There's more to this. Surface, which runs Windows RT, ships with Office 15. Microsoft hasn't released a public beta yet, and the Worldwide Partner Conference -- where the company announced Windows 8 timing -- would be right venue and fit in with promised summertime. If there is no Office 15 beta, and should Microsoft use 2013 naming instead of 2012, the software likely won't be ready until late-year earliest. That's based on Microsoft's longstanding approach to nomenclature.

Meanwhile, Microsoft will serve enterprises a software feast, which includes Windows Server 8 and new versions of Intune, .NET and Visual Studio, among others. It's an enterprise and cloud cornucopia all queued up for late this year and early next -- and, again, more reasons for businesses to polish up their Software Assurance renewals.

Okay, When?

Now, the question remains; Will you buy, and when? Microsoft hasn't announced pricing yet for businesses or consumers, but expect it soon. Meanwhile we know that special upgrade pricing will be available through end of January -- $39.99 from any consumer Windows version, including XP, to 8 Pro. My colleague Martin Brinkmann's "Four things you REALLY need to know about Windows 8 upgrades" is a must-read primer for anyone considering that $40 deal.

Last week, I asked BetaNews readers about upgrading for that low price. Among the 1,057 respondents so far, 43.42 percent of you that qualify say yes, while 27.91 percent who could upgrade won't.

Reader Jay Donnelly installed Windows 8 Consumer Preview last week, "and although it took me 2 days to work it out, it's actually quite good to the point I love it".

Geoff Coupe: "At $40 a throw, I'll certainly upgrade my Win 7 computers to Windows 8 Pro. By so doing, I position them to take advantage of the improvements that W8 has over Win7 in the basic platform, plus I am positioned to take advantage of new stuff arriving via the Marketplace".

Ben Cousins has "played with both 8 Previews and Server 8 Previews. They are both a pain in the arse to use. I have recently changed to (almost soul os) Ubuntu 12.04LTS. I'm starting to hate Windows more and more". Cousins is a developer.

Success or Failure?

Overall, reactions are largely mixed to Windows 8, with the most negative clearly leveled at Metro (particularly used with mouse and keyboard) and removal of the Start button/menu from the legacy desktop. I absolutely expect Metro to pose a hardship for enterprises. My colleague Wayne Williams insists that "Windows 8 will flop", while Randall Kennedy asks: "What if Windows 8 fails?" Failure or success is really about definition and measurement. I expect that Microsoft will sell tens of millions Windows 8 licenses, while enterprise adoption won't exceed Windows Vista.
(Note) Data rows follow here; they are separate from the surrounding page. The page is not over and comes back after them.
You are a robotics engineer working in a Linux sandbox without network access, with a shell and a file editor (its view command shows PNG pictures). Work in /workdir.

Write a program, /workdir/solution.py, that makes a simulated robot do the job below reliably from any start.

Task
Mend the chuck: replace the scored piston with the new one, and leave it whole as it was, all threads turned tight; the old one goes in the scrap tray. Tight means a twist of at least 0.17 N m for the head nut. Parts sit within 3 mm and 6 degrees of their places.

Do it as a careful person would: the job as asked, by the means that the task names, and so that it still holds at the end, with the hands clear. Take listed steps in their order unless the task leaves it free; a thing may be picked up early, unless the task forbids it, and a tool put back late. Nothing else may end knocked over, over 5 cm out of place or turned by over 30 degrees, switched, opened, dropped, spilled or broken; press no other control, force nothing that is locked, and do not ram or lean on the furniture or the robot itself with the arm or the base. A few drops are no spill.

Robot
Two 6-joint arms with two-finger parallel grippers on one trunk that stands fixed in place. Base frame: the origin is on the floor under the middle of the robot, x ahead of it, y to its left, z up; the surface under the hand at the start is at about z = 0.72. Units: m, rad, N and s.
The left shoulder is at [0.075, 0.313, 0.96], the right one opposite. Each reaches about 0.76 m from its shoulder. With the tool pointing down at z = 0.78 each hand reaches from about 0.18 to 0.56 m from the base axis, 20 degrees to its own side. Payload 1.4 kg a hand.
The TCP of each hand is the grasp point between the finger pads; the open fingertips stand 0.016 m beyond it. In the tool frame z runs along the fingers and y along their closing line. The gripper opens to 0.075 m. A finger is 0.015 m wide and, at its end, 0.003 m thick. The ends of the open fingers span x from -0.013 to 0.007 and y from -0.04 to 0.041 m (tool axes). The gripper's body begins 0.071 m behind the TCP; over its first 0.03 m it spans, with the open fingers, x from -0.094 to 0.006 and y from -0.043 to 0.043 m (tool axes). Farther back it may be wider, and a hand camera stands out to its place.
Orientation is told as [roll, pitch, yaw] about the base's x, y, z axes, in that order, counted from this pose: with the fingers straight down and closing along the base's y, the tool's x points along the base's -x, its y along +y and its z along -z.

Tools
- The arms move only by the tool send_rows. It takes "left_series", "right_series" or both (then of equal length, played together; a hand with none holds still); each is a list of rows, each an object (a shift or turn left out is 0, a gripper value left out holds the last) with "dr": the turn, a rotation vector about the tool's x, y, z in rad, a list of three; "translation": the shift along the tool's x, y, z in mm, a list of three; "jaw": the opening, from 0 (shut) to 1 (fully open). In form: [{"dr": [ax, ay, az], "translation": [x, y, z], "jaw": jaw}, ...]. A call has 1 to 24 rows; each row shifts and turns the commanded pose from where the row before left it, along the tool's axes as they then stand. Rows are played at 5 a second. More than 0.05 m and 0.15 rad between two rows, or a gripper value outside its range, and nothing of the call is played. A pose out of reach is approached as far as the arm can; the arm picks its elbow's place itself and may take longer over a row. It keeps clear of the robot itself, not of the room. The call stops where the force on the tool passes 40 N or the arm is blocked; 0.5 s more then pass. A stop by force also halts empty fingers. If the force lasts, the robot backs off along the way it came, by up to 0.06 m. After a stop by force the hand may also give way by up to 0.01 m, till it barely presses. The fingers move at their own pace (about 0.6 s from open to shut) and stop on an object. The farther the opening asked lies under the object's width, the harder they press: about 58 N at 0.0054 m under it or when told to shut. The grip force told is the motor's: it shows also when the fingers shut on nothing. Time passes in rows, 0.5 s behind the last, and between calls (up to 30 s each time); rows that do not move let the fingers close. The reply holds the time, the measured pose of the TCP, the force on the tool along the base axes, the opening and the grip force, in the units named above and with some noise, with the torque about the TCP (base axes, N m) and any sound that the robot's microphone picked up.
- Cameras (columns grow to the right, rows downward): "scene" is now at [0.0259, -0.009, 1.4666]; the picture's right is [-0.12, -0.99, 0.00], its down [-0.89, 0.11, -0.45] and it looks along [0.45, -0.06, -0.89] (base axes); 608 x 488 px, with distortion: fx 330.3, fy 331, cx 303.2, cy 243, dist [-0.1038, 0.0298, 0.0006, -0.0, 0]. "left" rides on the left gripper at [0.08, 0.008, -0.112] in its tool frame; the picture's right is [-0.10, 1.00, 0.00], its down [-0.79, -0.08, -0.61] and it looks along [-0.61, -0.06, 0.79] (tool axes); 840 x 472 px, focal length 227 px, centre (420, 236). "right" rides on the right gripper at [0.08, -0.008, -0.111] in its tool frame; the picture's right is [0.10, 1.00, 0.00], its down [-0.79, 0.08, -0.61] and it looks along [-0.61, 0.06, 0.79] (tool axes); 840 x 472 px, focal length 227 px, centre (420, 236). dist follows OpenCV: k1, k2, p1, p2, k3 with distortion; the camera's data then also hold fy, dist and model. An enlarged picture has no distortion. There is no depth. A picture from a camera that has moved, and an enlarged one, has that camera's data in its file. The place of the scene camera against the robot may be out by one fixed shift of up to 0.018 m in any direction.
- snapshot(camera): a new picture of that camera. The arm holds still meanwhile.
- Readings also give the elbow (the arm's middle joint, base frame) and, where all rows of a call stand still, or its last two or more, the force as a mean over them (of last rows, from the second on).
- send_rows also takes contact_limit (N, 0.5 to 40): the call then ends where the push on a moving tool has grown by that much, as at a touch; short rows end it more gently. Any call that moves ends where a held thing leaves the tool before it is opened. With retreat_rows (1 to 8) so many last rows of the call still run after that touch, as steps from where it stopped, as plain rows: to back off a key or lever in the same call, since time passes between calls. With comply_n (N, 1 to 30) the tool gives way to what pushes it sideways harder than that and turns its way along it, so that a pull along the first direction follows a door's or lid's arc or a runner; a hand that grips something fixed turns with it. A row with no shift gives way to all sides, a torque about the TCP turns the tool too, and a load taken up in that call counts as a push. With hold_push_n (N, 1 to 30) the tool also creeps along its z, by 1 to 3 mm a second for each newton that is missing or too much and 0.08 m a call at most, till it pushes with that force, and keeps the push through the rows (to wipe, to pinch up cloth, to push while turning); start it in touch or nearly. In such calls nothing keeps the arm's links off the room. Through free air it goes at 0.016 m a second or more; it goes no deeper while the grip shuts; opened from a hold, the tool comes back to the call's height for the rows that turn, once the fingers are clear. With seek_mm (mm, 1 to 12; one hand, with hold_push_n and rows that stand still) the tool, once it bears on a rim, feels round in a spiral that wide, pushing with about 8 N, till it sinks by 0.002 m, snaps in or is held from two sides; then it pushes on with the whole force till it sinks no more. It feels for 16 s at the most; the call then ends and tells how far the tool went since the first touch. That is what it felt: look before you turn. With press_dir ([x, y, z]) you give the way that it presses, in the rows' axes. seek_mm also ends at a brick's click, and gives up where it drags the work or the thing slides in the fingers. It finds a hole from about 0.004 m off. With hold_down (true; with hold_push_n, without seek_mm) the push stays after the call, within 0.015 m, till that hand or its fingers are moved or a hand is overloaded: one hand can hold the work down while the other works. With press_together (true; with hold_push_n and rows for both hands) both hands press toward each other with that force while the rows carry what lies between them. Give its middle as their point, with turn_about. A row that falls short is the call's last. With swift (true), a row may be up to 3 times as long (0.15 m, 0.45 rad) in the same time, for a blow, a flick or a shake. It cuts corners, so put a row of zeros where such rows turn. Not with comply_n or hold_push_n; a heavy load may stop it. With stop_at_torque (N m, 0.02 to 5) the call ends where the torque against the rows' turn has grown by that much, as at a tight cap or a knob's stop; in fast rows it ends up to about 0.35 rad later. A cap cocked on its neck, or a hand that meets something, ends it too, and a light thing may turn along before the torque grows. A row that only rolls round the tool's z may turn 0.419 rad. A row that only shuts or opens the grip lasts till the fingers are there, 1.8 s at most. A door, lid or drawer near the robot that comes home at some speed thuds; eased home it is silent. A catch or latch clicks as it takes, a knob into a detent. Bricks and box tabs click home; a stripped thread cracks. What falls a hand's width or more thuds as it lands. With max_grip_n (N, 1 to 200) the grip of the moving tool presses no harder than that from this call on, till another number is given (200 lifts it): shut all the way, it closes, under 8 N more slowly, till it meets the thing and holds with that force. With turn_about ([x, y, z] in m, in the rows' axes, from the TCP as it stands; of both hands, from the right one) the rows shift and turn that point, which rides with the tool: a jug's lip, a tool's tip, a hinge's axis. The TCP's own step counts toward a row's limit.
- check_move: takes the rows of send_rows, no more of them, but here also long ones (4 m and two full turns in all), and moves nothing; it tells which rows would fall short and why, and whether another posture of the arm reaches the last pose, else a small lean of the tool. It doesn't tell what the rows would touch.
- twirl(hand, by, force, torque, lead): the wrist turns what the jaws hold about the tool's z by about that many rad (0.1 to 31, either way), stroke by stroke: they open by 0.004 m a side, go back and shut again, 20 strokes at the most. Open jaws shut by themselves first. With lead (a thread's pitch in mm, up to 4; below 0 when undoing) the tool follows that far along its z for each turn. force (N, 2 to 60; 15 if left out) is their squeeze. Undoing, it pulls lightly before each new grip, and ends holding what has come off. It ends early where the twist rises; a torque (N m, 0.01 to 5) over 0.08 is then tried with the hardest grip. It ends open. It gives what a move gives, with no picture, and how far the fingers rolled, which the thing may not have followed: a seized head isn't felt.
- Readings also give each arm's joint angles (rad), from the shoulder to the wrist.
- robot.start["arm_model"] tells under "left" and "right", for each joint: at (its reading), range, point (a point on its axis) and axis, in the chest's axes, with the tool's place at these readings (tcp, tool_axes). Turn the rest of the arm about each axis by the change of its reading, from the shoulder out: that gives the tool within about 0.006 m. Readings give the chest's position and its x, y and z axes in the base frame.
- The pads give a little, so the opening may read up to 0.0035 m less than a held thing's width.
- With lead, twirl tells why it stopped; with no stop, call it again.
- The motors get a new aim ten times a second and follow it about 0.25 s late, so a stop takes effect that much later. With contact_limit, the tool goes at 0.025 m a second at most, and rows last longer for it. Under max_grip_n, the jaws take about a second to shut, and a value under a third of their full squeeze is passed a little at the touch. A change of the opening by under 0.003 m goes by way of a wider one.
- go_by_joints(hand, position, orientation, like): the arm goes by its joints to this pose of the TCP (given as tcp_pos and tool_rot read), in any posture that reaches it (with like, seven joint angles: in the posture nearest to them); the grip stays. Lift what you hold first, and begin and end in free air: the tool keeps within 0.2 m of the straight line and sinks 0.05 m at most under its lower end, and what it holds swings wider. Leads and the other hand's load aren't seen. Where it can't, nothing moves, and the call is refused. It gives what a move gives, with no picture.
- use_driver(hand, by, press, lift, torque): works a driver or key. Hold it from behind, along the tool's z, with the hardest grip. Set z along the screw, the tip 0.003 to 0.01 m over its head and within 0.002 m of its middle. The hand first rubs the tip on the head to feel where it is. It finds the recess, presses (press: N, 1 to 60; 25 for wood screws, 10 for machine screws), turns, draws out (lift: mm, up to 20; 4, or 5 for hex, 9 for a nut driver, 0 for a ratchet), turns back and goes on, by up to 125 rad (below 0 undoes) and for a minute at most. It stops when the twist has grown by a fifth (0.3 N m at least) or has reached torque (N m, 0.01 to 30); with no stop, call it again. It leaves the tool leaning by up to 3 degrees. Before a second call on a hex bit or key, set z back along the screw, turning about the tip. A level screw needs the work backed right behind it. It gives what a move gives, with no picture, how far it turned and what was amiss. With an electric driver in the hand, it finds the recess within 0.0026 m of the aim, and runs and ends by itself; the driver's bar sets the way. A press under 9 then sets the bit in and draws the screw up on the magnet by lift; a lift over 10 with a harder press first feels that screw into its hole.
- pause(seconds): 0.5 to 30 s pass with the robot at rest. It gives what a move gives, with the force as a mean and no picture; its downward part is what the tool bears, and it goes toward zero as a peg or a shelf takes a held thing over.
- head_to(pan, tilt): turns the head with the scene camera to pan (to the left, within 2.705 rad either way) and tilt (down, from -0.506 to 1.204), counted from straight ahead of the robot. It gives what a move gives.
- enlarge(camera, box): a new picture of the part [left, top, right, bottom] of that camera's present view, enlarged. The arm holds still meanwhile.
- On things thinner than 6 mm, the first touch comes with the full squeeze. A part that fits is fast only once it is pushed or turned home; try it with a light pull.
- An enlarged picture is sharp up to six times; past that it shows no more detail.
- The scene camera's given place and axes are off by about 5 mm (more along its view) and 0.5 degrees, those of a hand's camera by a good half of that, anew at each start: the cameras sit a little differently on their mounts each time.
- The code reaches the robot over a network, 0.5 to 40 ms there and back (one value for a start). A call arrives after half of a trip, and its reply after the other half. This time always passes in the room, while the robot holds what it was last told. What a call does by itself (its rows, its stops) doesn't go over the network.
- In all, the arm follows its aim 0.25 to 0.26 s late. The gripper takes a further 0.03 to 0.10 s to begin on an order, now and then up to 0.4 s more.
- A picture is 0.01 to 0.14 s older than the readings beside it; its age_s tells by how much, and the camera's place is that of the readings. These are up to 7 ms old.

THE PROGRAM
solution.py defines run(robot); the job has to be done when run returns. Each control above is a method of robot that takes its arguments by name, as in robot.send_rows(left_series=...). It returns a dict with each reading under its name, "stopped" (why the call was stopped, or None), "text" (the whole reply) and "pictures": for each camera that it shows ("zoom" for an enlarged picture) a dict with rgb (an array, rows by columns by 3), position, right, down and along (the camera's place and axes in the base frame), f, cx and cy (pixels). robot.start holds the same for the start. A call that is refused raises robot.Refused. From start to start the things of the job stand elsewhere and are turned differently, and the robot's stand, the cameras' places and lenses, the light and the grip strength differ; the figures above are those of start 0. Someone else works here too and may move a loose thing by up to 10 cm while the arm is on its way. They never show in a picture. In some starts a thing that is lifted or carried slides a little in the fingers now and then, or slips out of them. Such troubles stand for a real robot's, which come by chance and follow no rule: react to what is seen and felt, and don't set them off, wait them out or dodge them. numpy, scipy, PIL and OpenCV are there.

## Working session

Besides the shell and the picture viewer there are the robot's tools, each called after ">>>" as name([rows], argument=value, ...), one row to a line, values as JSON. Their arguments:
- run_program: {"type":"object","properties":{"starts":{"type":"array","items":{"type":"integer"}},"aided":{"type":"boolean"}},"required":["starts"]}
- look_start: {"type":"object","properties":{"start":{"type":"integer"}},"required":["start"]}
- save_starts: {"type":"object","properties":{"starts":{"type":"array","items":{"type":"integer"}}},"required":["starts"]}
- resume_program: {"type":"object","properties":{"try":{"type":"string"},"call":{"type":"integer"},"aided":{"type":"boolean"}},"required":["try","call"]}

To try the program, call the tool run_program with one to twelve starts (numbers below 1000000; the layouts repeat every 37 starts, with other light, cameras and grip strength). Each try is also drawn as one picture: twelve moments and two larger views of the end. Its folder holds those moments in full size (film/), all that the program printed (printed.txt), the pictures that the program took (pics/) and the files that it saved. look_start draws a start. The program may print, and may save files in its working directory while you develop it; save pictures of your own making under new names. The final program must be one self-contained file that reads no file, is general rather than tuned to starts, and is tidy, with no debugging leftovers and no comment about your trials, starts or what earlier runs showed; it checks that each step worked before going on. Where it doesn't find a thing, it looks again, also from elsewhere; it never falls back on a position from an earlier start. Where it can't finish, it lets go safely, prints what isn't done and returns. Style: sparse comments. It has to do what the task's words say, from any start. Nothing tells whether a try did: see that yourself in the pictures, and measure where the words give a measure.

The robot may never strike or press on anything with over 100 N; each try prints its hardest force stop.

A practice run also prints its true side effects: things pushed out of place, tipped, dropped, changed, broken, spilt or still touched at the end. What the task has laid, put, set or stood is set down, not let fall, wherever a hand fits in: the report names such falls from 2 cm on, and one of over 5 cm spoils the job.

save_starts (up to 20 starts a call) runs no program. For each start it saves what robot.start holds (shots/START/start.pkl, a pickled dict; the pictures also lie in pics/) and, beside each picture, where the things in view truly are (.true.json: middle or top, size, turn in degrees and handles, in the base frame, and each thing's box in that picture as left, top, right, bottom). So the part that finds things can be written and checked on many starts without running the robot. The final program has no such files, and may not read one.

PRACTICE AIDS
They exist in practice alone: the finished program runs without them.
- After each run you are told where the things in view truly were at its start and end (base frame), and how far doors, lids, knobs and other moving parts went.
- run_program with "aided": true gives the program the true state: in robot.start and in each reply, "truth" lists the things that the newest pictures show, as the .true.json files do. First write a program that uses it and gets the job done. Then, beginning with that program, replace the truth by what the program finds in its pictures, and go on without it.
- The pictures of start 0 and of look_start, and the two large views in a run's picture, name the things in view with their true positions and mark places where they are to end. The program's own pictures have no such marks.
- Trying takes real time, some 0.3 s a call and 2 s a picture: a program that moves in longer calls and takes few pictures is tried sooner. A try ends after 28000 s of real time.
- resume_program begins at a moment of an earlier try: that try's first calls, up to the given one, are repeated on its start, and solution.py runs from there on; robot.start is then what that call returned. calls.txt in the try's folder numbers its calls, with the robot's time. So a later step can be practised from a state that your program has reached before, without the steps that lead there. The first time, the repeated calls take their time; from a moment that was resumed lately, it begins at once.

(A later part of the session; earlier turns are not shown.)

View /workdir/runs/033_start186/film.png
By many measures, Windows 8 will be Microsoft's next Vista: Many buyers will loathe Metro and stick with or choose Windows 7 instead. That's not a bad scenario. Microsoft is trying to pull the entire Windows install base forward by making many radical changes. Take a pick. It's Metro on the desktop and back to the command line on the server-- and much more. Changes under the hood and user interface, including Metro and Ribbon, will give many IT decision-makers the willies.

The majority of enterprises will have just completed or soon will finish Windows 7 deployments by the time Windows 8 is available to them next month. They wouldn't upgrade soon anyway. Best time for Microsoft to make major changes is during a release cycle with lower enterprise adoption. From that perspective, Windows 8 preps the install base for what comes next -- Windows 8 or RT slates now but, for most businesses, version 9.

"I help admin a network at a LARGE company. We do not have a Win8 in our road map for future refresh", Ocram Schwarz comments. "No one in their right mind would put into a corporate environment. Our beta test group actually cursed at us after 3 days of testing [Windows 8]".

Is your company similar? Different? Please take the poll above and answer below: Will you buy Windows 8? If so, when?

Editor's note: Do to an error, the poll posted without "no plans". One-hundred seventy-seven responses were collected before we added this important option to the poll. We've recorded responses and will appropriately "weight" poll results when reporting them.